Donald Trump knew in early February how serious the coronavirus threat was, but he chose to deceive the public anyway. We know this because the president admitted it — on the record and on tape — to the Washington Post’s Bob Woodward.
Trump wasn’t ignoring the experts and he wasn’t incapable of understanding the seriousness of the circumstances. The Republican understood the dire circumstances facing the United States and he made a conscious and deliberate decision to deceive the people of his own country about a life-or-death crisis.
All of which sets the stage for Trump trying to rationalize his conduct. A reporter asked the president during a brief press event yesterday, “Did you mislead the public?” Trump replied:
“Well, I think if you said ‘in order to reduce panic,’ perhaps that’s so. The fact is, I’m a cheerleader for this country, I love our country, and I don’t want people to be frightened. I don’t want to create panic, as you say.”
With his “perhaps that’s so” concession, this might have been the first time in recent memory in which Trump admitted, out loud and om camera, that he deliberately misled the public.
He nevertheless took a similar message to Fox News last night, adding, “I don’t want to scare people. I want people not to panic.”
It’s important to understand why this rationalization for public deception is so pathetic.

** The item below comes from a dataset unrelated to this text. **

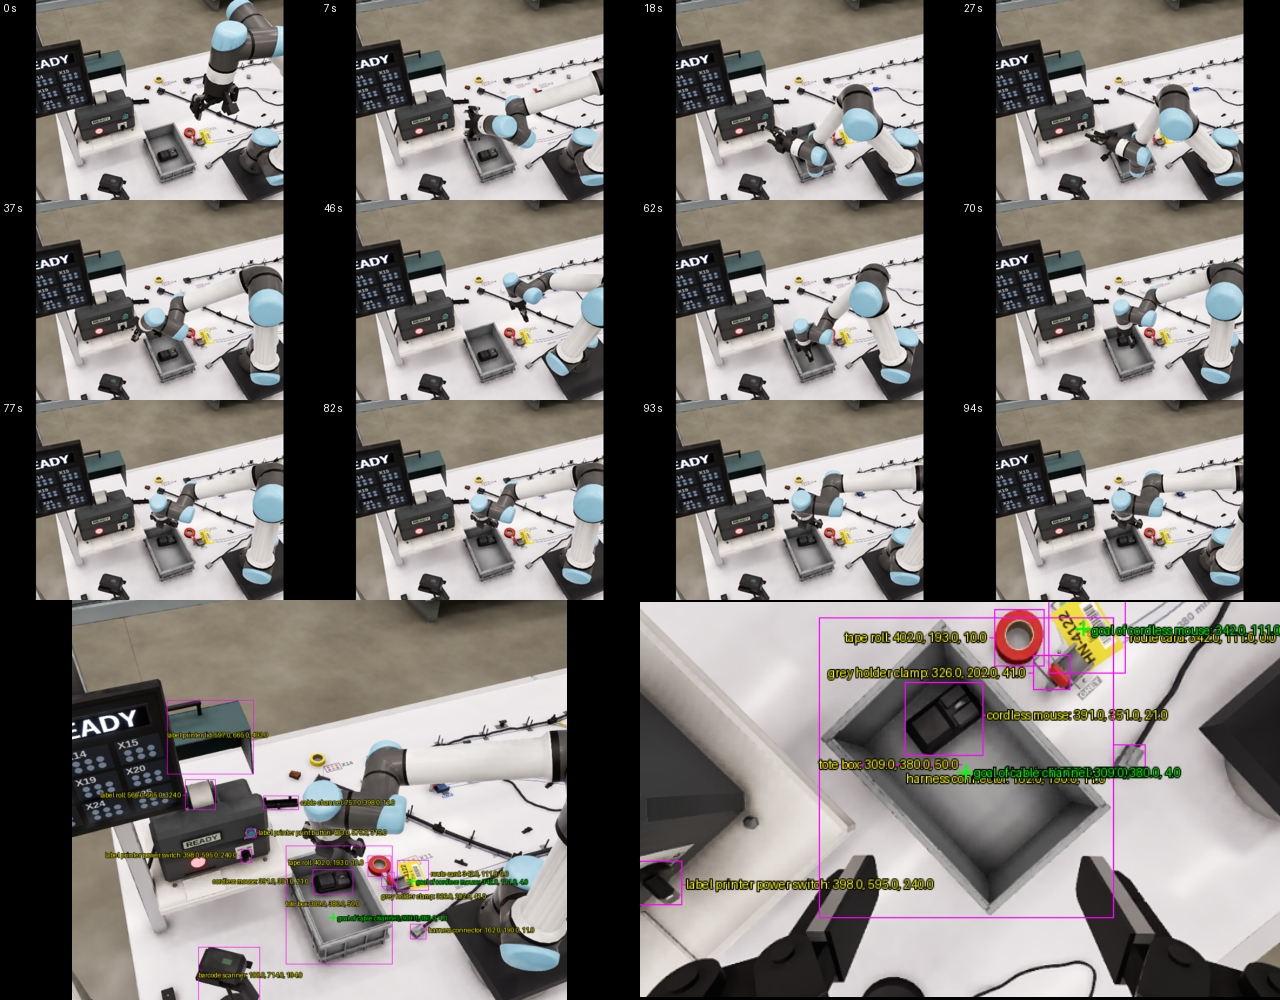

First, this notion that Trump is a national “cheerleader” — a word he’s repeatedly turned to in order to justify falsehoods — is hopelessly misguided. In effect, the president is defending himself by arguing that he lied to the American people about a deadly pandemic to make us feel better. But to see “cheerleading” as justification for lying about a public-health crisis is insane.
Responsible leaders don’t lie to their own constituents in order to provide a false sense of security. If your defense for lying is, “I wanted to keep you calm,” your defense has failed.